Dan, Because there was so much metal transfer between the piston and cyliner there was actually LESS cylinder to wall clearance. The tight fit aloowed for high compression readings when engine speed was low as by pulling the starter rope. Somewhere in the Stihl manuals there is a line that reads something like "You should not assume that the piston and cylinder are ok if your tests show a good reading, the compression test will only verify a failed piston."
 
A comp test should always be done with a with the trigger held wide open. As for engines with over 200 psi of compression. I have seen many and I own a few. MY old cr250 was around 180 stock, my 7900 is 170 stock.
 
Fish said:
To be honest, I never use a compression gauge.

Once I worked on a old Green Machine/Shindaiwa trimmer, the
boss told me to rebuild the cart. Thing ran ok, idled, etc...
But sluggish and not a lot of power.
Took the muffler off, which is what I would have done in
the first place, and one of the rings was in two pieces.
Tore it down, and the other ring was paper thin in the middle.

Put a new set of rings in it, and it ran great.
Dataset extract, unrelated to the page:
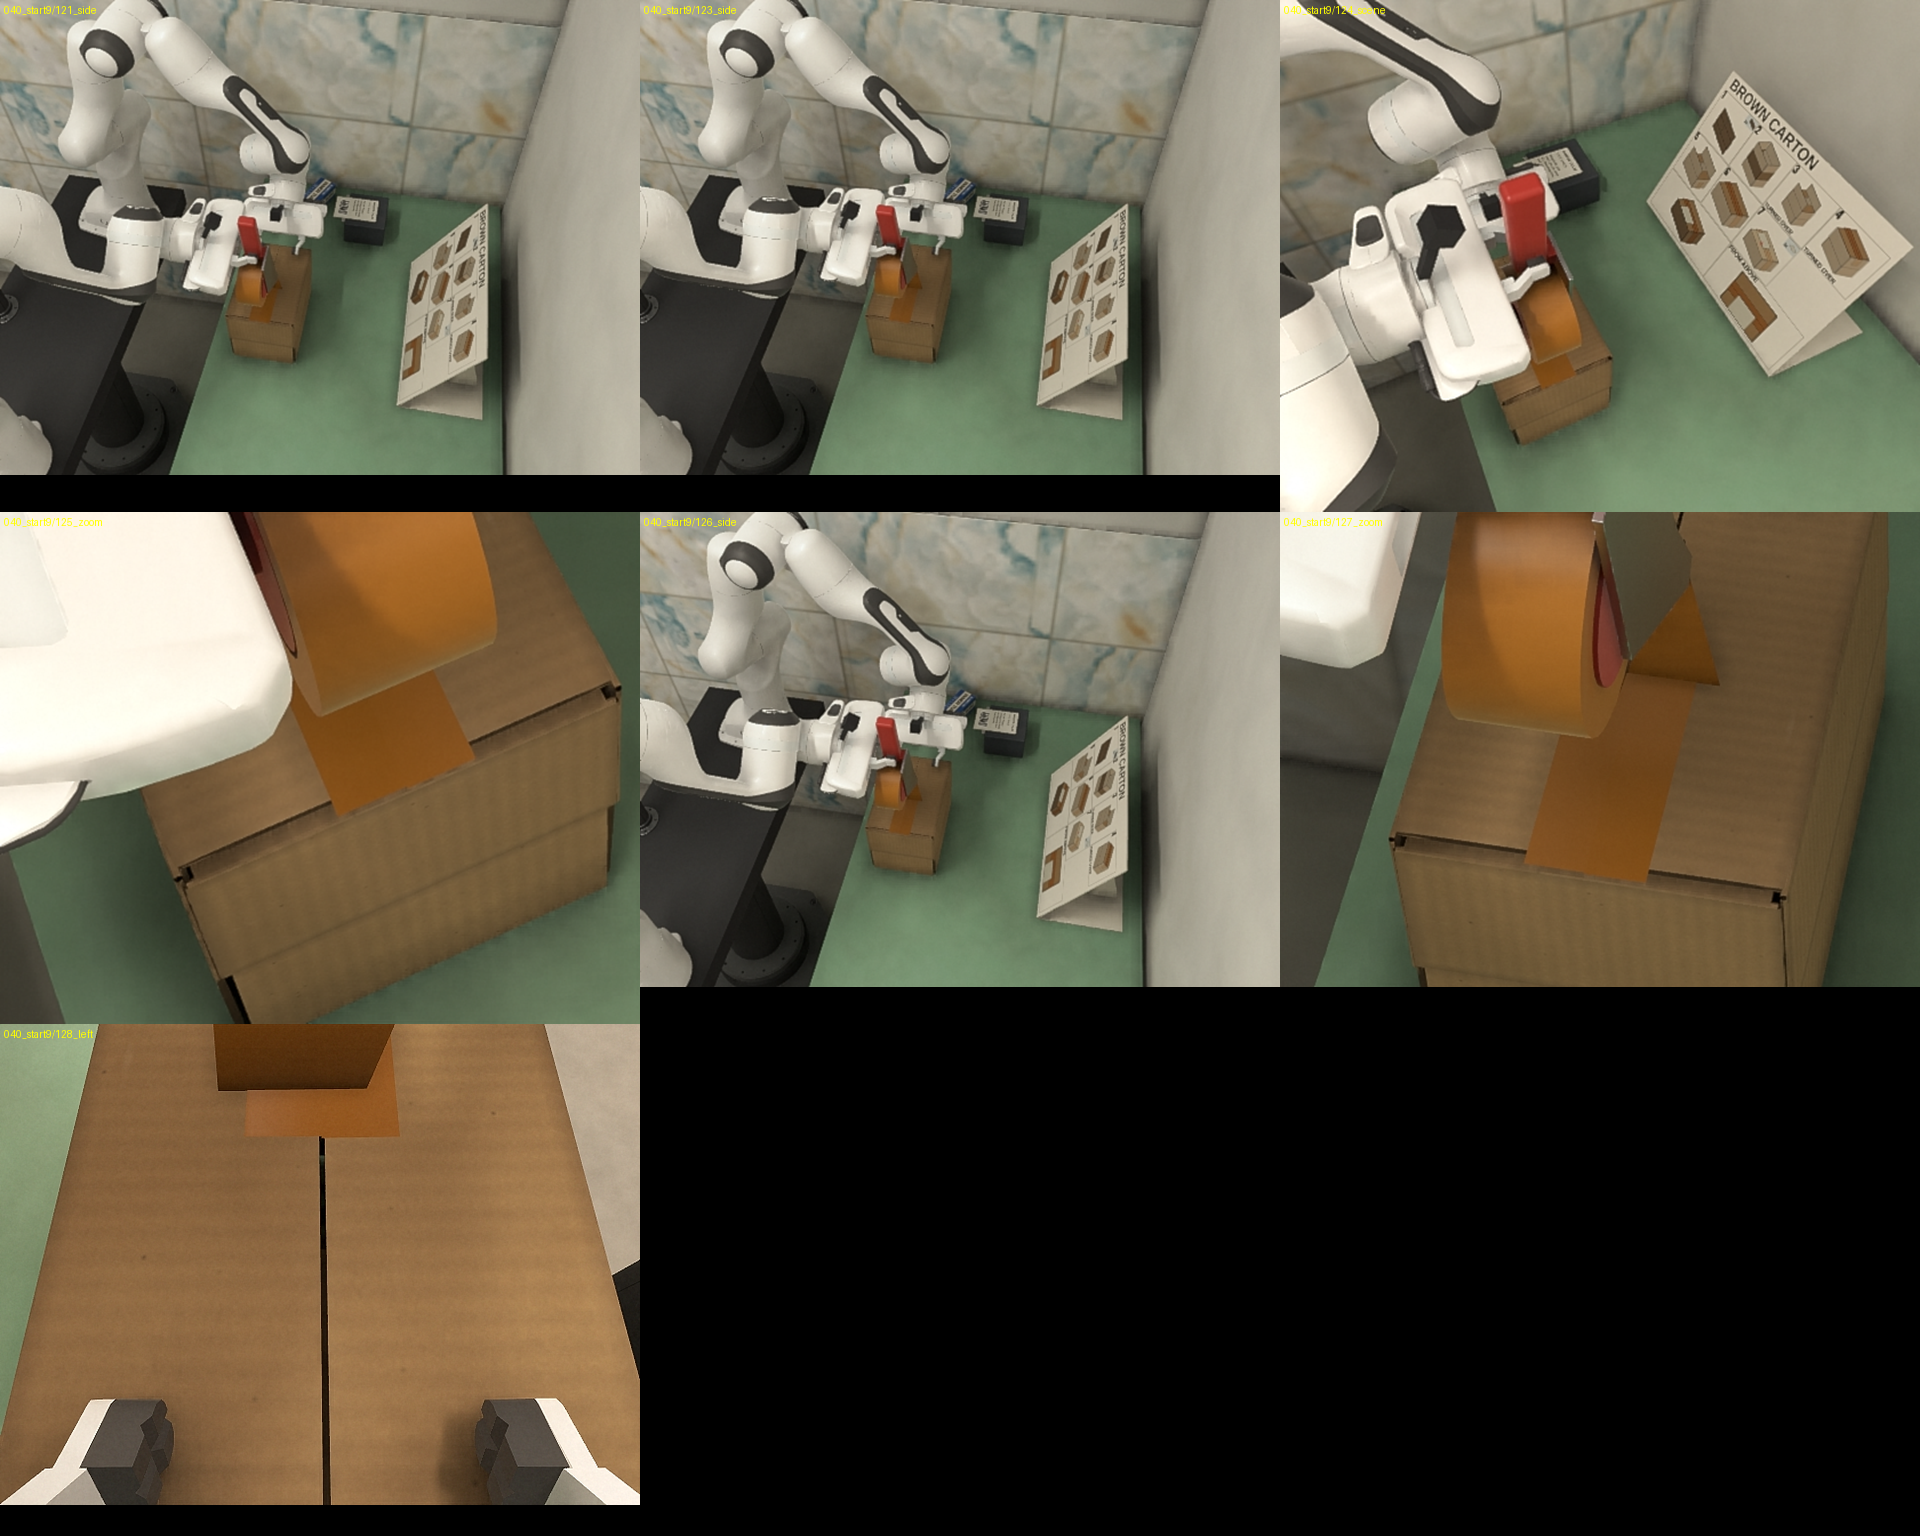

I am glad I do not work for anyone who diagnoses the
problem for me anymore.
No point to my post really, I guess. Just bored, depressed
and pissed off! I only got socks and underwear! I even had
to stay sober!
There is a lot that tests do not show. Tests are a good help, but without the brain engaged, there will be a lot of tests.
 
test

That is why you pick up the saw by the starter handle first thing. If it holds, then pull it over, should spin free. That will get you going in the right direction in the first minute.
 
Years ago Sachs-Dolmar listed the compression ratio in the owners manual small saws were 8-1 or fraction over 8. Larger saws were 10-1 in most cases and seems like I remember one that was 11-1. If I am correct to get the compression numbers you speak of you would mutiply the first number in the ratio times the number that represents atmospheric pressure which is 14.7 lbs. So a saw with a 10-1 ratio would be 147 lbs/sq/in. Most of my test show saws that are 10-1 when under 120 lbs may run but not very long as when the cylinder gets hot the saw loses some compression and stops running.
 
That being the case,as it is,my old Macs,at 6 to 1,would be around 90 psi.It would also indicate to me,if my thinking is correct,that with an iron liner,the thermal expansion would be less than the aluminum piston,ergo less losses,due to this factor,at higher cylinder temps.Hmm.
 
I sure hope my thinking of compression ratio and atmospheric pressure are correct. Or maybe i just made it up.
 
It's correct; at mean sea level.

I was under the impression that compression readings would be lower with a cold engine than with a hot one.